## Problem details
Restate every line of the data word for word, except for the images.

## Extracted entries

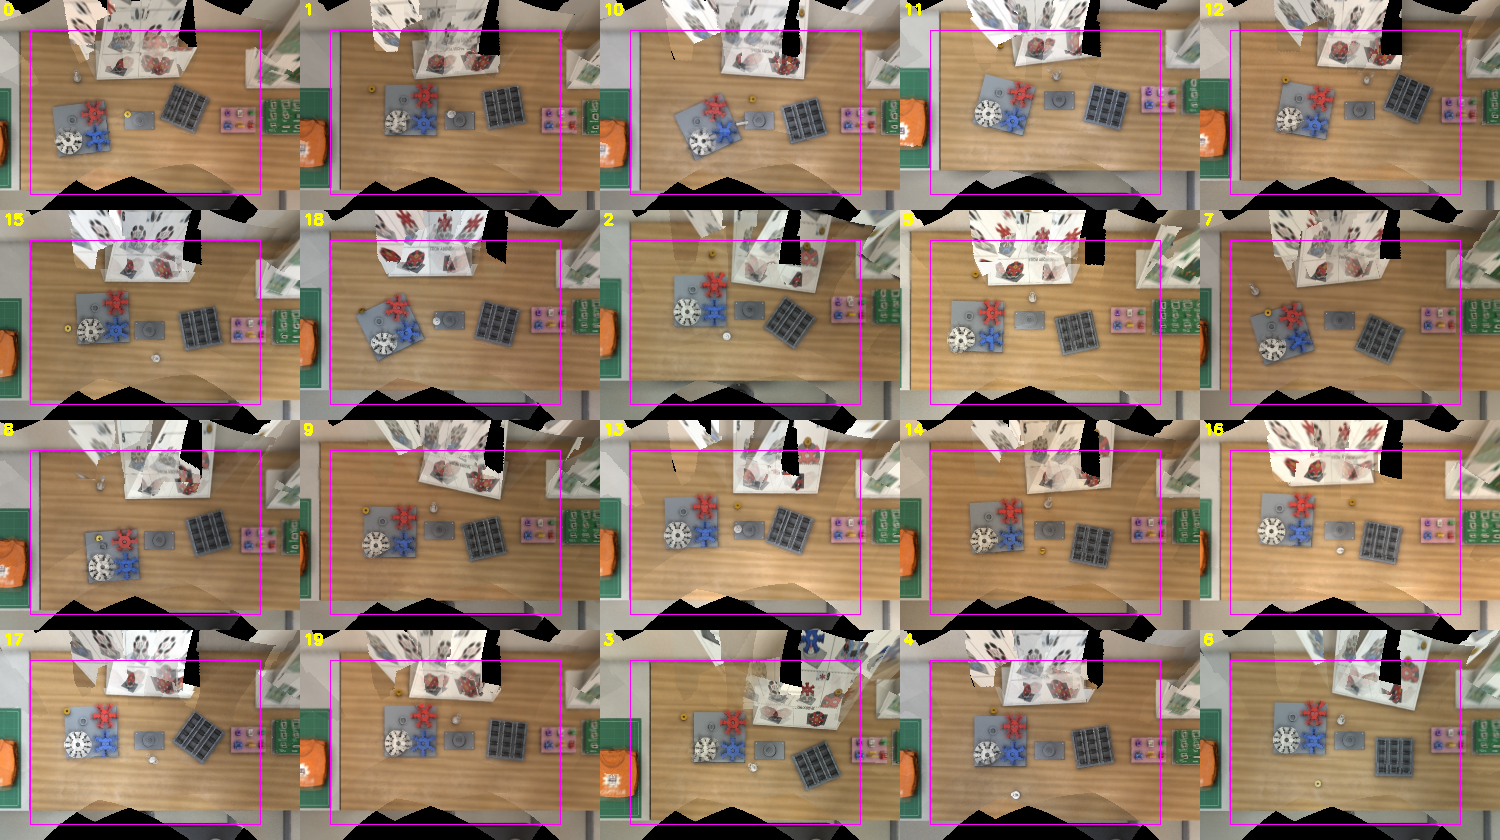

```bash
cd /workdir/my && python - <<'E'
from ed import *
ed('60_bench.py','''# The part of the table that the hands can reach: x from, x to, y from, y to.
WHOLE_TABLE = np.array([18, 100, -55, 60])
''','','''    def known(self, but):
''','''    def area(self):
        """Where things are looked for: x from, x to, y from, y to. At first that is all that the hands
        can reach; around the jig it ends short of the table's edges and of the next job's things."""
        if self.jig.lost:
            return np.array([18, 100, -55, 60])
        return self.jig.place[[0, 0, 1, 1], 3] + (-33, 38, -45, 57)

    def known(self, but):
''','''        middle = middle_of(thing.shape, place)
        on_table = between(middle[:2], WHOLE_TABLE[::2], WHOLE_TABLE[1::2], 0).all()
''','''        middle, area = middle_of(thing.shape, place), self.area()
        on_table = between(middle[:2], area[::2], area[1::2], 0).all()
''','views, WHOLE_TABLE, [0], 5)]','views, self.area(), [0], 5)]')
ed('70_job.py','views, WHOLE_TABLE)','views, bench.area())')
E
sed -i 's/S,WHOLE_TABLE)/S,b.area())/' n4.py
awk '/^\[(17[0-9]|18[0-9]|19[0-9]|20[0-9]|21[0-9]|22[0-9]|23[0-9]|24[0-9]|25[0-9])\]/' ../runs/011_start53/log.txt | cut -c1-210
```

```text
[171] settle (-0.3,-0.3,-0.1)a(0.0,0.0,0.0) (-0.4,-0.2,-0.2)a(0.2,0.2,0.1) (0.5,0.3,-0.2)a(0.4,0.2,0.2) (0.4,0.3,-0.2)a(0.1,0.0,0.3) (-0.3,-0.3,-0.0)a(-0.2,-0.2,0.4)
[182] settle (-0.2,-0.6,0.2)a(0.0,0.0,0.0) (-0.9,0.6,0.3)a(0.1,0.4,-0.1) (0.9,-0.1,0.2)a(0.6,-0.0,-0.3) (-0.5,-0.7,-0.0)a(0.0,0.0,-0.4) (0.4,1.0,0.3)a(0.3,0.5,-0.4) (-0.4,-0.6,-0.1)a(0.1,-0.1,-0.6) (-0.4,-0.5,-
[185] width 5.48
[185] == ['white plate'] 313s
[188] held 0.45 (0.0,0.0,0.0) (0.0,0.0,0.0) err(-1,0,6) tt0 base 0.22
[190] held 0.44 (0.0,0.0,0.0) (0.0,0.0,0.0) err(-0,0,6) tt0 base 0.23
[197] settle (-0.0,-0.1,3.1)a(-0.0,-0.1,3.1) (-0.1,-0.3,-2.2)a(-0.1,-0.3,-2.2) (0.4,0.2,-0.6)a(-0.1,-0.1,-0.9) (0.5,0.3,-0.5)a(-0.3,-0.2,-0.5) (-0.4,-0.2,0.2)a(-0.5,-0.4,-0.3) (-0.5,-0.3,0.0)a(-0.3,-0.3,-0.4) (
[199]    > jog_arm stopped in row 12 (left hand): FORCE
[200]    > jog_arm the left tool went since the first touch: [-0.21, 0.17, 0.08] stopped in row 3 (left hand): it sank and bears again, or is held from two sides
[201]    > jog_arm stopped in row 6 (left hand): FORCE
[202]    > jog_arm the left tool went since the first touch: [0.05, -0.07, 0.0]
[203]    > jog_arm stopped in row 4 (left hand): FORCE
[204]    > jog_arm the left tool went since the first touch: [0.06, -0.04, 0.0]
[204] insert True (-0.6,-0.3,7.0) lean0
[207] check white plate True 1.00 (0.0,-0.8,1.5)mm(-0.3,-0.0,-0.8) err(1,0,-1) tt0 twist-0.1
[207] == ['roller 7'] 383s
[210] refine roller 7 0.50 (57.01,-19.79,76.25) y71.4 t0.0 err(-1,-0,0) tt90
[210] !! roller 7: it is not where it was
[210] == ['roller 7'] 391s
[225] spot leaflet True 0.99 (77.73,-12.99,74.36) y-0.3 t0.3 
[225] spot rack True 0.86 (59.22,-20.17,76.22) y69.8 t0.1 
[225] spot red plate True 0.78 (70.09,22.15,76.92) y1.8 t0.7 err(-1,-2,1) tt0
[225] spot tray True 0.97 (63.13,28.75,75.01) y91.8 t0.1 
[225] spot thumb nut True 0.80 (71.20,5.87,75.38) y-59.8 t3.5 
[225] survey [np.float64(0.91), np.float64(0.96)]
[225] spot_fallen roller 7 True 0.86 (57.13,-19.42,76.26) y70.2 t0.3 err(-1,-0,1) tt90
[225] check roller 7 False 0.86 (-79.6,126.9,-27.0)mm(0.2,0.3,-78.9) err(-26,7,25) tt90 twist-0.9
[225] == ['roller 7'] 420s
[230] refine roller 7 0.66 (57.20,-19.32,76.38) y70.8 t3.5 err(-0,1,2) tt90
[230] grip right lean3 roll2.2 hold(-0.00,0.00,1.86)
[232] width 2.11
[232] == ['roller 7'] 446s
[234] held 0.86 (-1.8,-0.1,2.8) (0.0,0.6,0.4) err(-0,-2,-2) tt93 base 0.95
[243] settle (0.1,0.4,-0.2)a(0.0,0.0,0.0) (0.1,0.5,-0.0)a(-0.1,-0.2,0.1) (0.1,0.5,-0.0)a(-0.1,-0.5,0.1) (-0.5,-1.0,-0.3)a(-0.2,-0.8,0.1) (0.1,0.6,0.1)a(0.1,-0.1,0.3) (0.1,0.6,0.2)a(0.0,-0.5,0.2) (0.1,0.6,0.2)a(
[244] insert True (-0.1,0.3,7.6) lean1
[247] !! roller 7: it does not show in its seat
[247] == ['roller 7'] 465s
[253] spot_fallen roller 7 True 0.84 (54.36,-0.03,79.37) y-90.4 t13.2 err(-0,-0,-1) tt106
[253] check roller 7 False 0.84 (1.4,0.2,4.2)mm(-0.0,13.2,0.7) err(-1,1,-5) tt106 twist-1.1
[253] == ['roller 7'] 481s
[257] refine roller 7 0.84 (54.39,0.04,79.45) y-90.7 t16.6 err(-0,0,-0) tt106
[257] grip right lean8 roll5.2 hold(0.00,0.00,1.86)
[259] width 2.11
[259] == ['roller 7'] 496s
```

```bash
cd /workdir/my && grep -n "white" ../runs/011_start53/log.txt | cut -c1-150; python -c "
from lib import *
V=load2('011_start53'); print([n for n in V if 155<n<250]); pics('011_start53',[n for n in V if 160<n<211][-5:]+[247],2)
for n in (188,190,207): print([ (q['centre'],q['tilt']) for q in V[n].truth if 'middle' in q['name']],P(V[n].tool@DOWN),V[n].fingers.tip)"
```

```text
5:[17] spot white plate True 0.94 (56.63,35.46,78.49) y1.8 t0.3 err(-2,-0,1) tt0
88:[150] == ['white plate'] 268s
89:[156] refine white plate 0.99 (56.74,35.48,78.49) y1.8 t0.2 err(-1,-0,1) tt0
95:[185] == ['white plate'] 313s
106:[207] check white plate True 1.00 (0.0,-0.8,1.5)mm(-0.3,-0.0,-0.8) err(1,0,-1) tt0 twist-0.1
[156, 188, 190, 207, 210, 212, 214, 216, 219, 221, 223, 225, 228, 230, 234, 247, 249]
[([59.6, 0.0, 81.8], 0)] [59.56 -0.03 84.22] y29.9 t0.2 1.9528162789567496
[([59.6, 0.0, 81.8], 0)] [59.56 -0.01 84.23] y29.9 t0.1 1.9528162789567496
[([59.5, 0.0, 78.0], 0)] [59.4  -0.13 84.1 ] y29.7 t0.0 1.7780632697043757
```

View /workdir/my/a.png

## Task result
```bash
cd /workdir/my && python - <<'E'
from ed import *
ed('60_bench.py','''# The part of the table that the hands can reach: x from, x to, y from, y to.
WHOLE_TABLE = np.array([18, 100, -55, 60])
''','','''    def known(self, but):
''','''    def area(self):
        """Where things are looked for: x from, x to, y from, y to. At first that is all that the hands
        can reach; around the jig it ends short of the table's edges and of the next job's things."""
        if self.jig.lost:
            return np.array([18, 100, -55, 60])
        return self.jig.place[[0, 0, 1, 1], 3] + (-33, 38, -45, 57)

    def known(self, but):
''','''        middle = middle_of(thing.shape, place)
        on_table = between(middle[:2], WHOLE_TABLE[::2], WHOLE_TABLE[1::2], 0).all()
''','''        middle, area = middle_of(thing.shape, place), self.area()
        on_table = between(middle[:2], area[::2], area[1::2], 0).all()
''','views, WHOLE_TABLE, [0], 5)]','views, self.area(), [0], 5)]')
ed('70_job.py','views, WHOLE_TABLE)','views, bench.area())')
E
sed -i 's/S,WHOLE_TABLE)/S,b.area())/' n4.py
awk '/^\[(17[0-9]|18[0-9]|19[0-9]|20[0-9]|21[0-9]|22[0-9]|23[0-9]|24[0-9]|25[0-9])\]/' ../runs/011_start53/log.txt | cut -c1-210
```

```text
[171] settle (-0.3,-0.3,-0.1)a(0.0,0.0,0.0) (-0.4,-0.2,-0.2)a(0.2,0.2,0.1) (0.5,0.3,-0.2)a(0.4,0.2,0.2) (0.4,0.3,-0.2)a(0.1,0.0,0.3) (-0.3,-0.3,-0.0)a(-0.2,-0.2,0.4)
[182] settle (-0.2,-0.6,0.2)a(0.0,0.0,0.0) (-0.9,0.6,0.3)a(0.1,0.4,-0.1) (0.9,-0.1,0.2)a(0.6,-0.0,-0.3) (-0.5,-0.7,-0.0)a(0.0,0.0,-0.4) (0.4,1.0,0.3)a(0.3,0.5,-0.4) (-0.4,-0.6,-0.1)a(0.1,-0.1,-0.6) (-0.4,-0.5,-
[185] width 5.48
[185] == ['white plate'] 313s
[188] held 0.45 (0.0,0.0,0.0) (0.0,0.0,0.0) err(-1,0,6) tt0 base 0.22
[190] held 0.44 (0.0,0.0,0.0) (0.0,0.0,0.0) err(-0,0,6) tt0 base 0.23
[197] settle (-0.0,-0.1,3.1)a(-0.0,-0.1,3.1) (-0.1,-0.3,-2.2)a(-0.1,-0.3,-2.2) (0.4,0.2,-0.6)a(-0.1,-0.1,-0.9) (0.5,0.3,-0.5)a(-0.3,-0.2,-0.5) (-0.4,-0.2,0.2)a(-0.5,-0.4,-0.3) (-0.5,-0.3,0.0)a(-0.3,-0.3,-0.4) (
[199]    > jog_arm stopped in row 12 (left hand): FORCE
[200]    > jog_arm the left tool went since the first touch: [-0.21, 0.17, 0.08] stopped in row 3 (left hand): it sank and bears again, or is held from two sides
[201]    > jog_arm stopped in row 6 (left hand): FORCE
[202]    > jog_arm the left tool went since the first touch: [0.05, -0.07, 0.0]
[203]    > jog_arm stopped in row 4 (left hand): FORCE
[204]    > jog_arm the left tool went since the first touch: [0.06, -0.04, 0.0]
[204] insert True (-0.6,-0.3,7.0) lean0
[207] check white plate True 1.00 (0.0,-0.8,1.5)mm(-0.3,-0.0,-0.8) err(1,0,-1) tt0 twist-0.1
[207] == ['roller 7'] 383s
[210] refine roller 7 0.50 (57.01,-19.79,76.25) y71.4 t0.0 err(-1,-0,0) tt90
[210] !! roller 7: it is not where it was
[210] == ['roller 7'] 391s
[225] spot leaflet True 0.99 (77.73,-12.99,74.36) y-0.3 t0.3 
[225] spot rack True 0.86 (59.22,-20.17,76.22) y69.8 t0.1 
[225] spot red plate True 0.78 (70.09,22.15,76.92) y1.8 t0.7 err(-1,-2,1) tt0
[225] spot tray True 0.97 (63.13,28.75,75.01) y91.8 t0.1 
[225] spot thumb nut True 0.80 (71.20,5.87,75.38) y-59.8 t3.5 
[225] survey [np.float64(0.91), np.float64(0.96)]
[225] spot_fallen roller 7 True 0.86 (57.13,-19.42,76.26) y70.2 t0.3 err(-1,-0,1) tt90
[225] check roller 7 False 0.86 (-79.6,126.9,-27.0)mm(0.2,0.3,-78.9) err(-26,7,25) tt90 twist-0.9
[225] == ['roller 7'] 420s
[230] refine roller 7 0.66 (57.20,-19.32,76.38) y70.8 t3.5 err(-0,1,2) tt90
[230] grip right lean3 roll2.2 hold(-0.00,0.00,1.86)
[232] width 2.11
[232] == ['roller 7'] 446s
[234] held 0.86 (-1.8,-0.1,2.8) (0.0,0.6,0.4) err(-0,-2,-2) tt93 base 0.95
[243] settle (0.1,0.4,-0.2)a(0.0,0.0,0.0) (0.1,0.5,-0.0)a(-0.1,-0.2,0.1) (0.1,0.5,-0.0)a(-0.1,-0.5,0.1) (-0.5,-1.0,-0.3)a(-0.2,-0.8,0.1) (0.1,0.6,0.1)a(0.1,-0.1,0.3) (0.1,0.6,0.2)a(0.0,-0.5,0.2) (0.1,0.6,0.2)a(
[244] insert True (-0.1,0.3,7.6) lean1
[247] !! roller 7: it does not show in its seat
[247] == ['roller 7'] 465s
[253] spot_fallen roller 7 True 0.84 (54.36,-0.03,79.37) y-90.4 t13.2 err(-0,-0,-1) tt106
[253] check roller 7 False 0.84 (1.4,0.2,4.2)mm(-0.0,13.2,0.7) err(-1,1,-5) tt106 twist-1.1
[253] == ['roller 7'] 481s
[257] refine roller 7 0.84 (54.39,0.04,79.45) y-90.7 t16.6 err(-0,0,-0) tt106
[257] grip right lean8 roll5.2 hold(0.00,0.00,1.86)
[259] width 2.11
[259] == ['roller 7'] 496s
```

```bash
cd /workdir/my && grep -n "white" ../runs/011_start53/log.txt | cut -c1-150; python -c "
from lib import *
V=load2('011_start53'); print([n for n in V if 155<n<250]); pics('011_start53',[n for n in V if 160<n<211][-5:]+[247],2)
for n in (188,190,207): print([ (q['centre'],q['tilt']) for q in V[n].truth if 'middle' in q['name']],P(V[n].tool@DOWN),V[n].fingers.tip)"
```

```text
5:[17] spot white plate True 0.94 (56.63,35.46,78.49) y1.8 t0.3 err(-2,-0,1) tt0
88:[150] == ['white plate'] 268s
89:[156] refine white plate 0.99 (56.74,35.48,78.49) y1.8 t0.2 err(-1,-0,1) tt0
95:[185] == ['white plate'] 313s
106:[207] check white plate True 1.00 (0.0,-0.8,1.5)mm(-0.3,-0.0,-0.8) err(1,0,-1) tt0 twist-0.1
[156, 188, 190, 207, 210, 212, 214, 216, 219, 221, 223, 225, 228, 230, 234, 247, 249]
[([59.6, 0.0, 81.8], 0)] [59.56 -0.03 84.22] y29.9 t0.2 1.9528162789567496
[([59.6, 0.0, 81.8], 0)] [59.56 -0.01 84.23] y29.9 t0.1 1.9528162789567496
[([59.5, 0.0, 78.0], 0)] [59.4  -0.13 84.1 ] y29.7 t0.0 1.7780632697043757
```

View /workdir/my/a.png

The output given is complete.